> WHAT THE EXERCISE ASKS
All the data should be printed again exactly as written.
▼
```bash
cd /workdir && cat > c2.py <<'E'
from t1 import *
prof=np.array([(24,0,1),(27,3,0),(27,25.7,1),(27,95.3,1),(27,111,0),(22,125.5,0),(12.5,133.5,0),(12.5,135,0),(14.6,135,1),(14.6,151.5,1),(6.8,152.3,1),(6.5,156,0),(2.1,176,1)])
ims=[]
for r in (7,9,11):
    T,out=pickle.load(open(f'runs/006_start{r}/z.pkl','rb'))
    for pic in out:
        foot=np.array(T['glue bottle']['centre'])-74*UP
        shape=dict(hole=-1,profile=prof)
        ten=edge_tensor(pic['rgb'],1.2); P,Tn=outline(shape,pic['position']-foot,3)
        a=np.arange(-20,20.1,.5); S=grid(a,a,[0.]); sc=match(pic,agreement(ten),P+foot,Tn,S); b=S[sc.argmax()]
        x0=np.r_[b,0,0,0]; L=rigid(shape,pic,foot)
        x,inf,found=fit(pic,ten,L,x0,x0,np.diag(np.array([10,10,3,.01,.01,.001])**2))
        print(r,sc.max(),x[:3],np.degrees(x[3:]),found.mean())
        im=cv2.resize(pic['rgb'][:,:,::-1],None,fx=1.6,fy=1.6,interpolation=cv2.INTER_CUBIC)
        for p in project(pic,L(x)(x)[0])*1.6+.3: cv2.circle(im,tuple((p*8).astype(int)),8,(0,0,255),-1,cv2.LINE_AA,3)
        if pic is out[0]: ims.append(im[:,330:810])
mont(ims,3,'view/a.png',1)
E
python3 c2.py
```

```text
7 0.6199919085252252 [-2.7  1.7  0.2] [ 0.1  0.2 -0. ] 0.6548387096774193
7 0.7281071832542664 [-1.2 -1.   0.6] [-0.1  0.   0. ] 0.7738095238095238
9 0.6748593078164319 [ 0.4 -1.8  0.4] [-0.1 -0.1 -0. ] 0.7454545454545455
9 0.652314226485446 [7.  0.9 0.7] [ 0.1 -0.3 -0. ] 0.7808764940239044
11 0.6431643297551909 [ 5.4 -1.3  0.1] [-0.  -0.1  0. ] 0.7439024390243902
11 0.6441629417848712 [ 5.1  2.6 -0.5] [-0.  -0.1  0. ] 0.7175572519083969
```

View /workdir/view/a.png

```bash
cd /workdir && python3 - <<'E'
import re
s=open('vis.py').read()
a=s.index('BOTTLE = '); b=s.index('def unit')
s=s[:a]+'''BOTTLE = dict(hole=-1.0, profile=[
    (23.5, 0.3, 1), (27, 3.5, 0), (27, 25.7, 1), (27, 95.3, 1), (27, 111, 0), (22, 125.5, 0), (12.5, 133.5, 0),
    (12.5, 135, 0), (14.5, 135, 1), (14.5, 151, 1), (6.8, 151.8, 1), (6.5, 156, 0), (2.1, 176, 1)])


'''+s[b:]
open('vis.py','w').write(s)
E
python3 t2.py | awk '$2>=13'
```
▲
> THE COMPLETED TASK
```bash
cd /workdir && cat > c2.py <<'E'
from t1 import *
prof=np.array([(24,0,1),(27,3,0),(27,25.7,1),(27,95.3,1),(27,111,0),(22,125.5,0),(12.5,133.5,0),(12.5,135,0),(14.6,135,1),(14.6,151.5,1),(6.8,152.3,1),(6.5,156,0),(2.1,176,1)])
ims=[]
for r in (7,9,11):
    T,out=pickle.load(open(f'runs/006_start{r}/z.pkl','rb'))
    for pic in out:
        foot=np.array(T['glue bottle']['centre'])-74*UP
        shape=dict(hole=-1,profile=prof)
        ten=edge_tensor(pic['rgb'],1.2); P,Tn=outline(shape,pic['position']-foot,3)
        a=np.arange(-20,20.1,.5); S=grid(a,a,[0.]); sc=match(pic,agreement(ten),P+foot,Tn,S); b=S[sc.argmax()]
        x0=np.r_[b,0,0,0]; L=rigid(shape,pic,foot)
        x,inf,found=fit(pic,ten,L,x0,x0,np.diag(np.array([10,10,3,.01,.01,.001])**2))
        print(r,sc.max(),x[:3],np.degrees(x[3:]),found.mean())
        im=cv2.resize(pic['rgb'][:,:,::-1],None,fx=1.6,fy=1.6,interpolation=cv2.INTER_CUBIC)
        for p in project(pic,L(x)(x)[0])*1.6+.3: cv2.circle(im,tuple((p*8).astype(int)),8,(0,0,255),-1,cv2.LINE_AA,3)
        if pic is out[0]: ims.append(im[:,330:810])
mont(ims,3,'view/a.png',1)
E
python3 c2.py
```

```text
7 0.6199919085252252 [-2.7  1.7  0.2] [ 0.1  0.2 -0. ] 0.6548387096774193
7 0.7281071832542664 [-1.2 -1.   0.6] [-0.1  0.   0. ] 0.7738095238095238
9 0.6748593078164319 [ 0.4 -1.8  0.4] [-0.1 -0.1 -0. ] 0.7454545454545455
9 0.652314226485446 [7.  0.9 0.7] [ 0.1 -0.3 -0. ] 0.7808764940239044
11 0.6431643297551909 [ 5.4 -1.3  0.1] [-0.  -0.1  0. ] 0.7439024390243902
11 0.6441629417848712 [ 5.1  2.6 -0.5] [-0.  -0.1  0. ] 0.7175572519083969
```

View /workdir/view/a.png

```bash
cd /workdir && python3 - <<'E'
import re
s=open('vis.py').read()
a=s.index('BOTTLE = '); b=s.index('def unit')
s=s[:a]+'''BOTTLE = dict(hole=-1.0, profile=[
    (23.5, 0.3, 1), (27, 3.5, 0), (27, 25.7, 1), (27, 95.3, 1), (27, 111, 0), (22, 125.5, 0), (12.5, 133.5, 0),
    (12.5, 135, 0), (14.5, 135, 1), (14.5, 151, 1), (6.8, 151.8, 1), (6.5, 156, 0), (2.1, 176, 1)])


'''+s[b:]
open('vis.py','w').write(s)
E
python3 t2.py | awk '$2>=13'
```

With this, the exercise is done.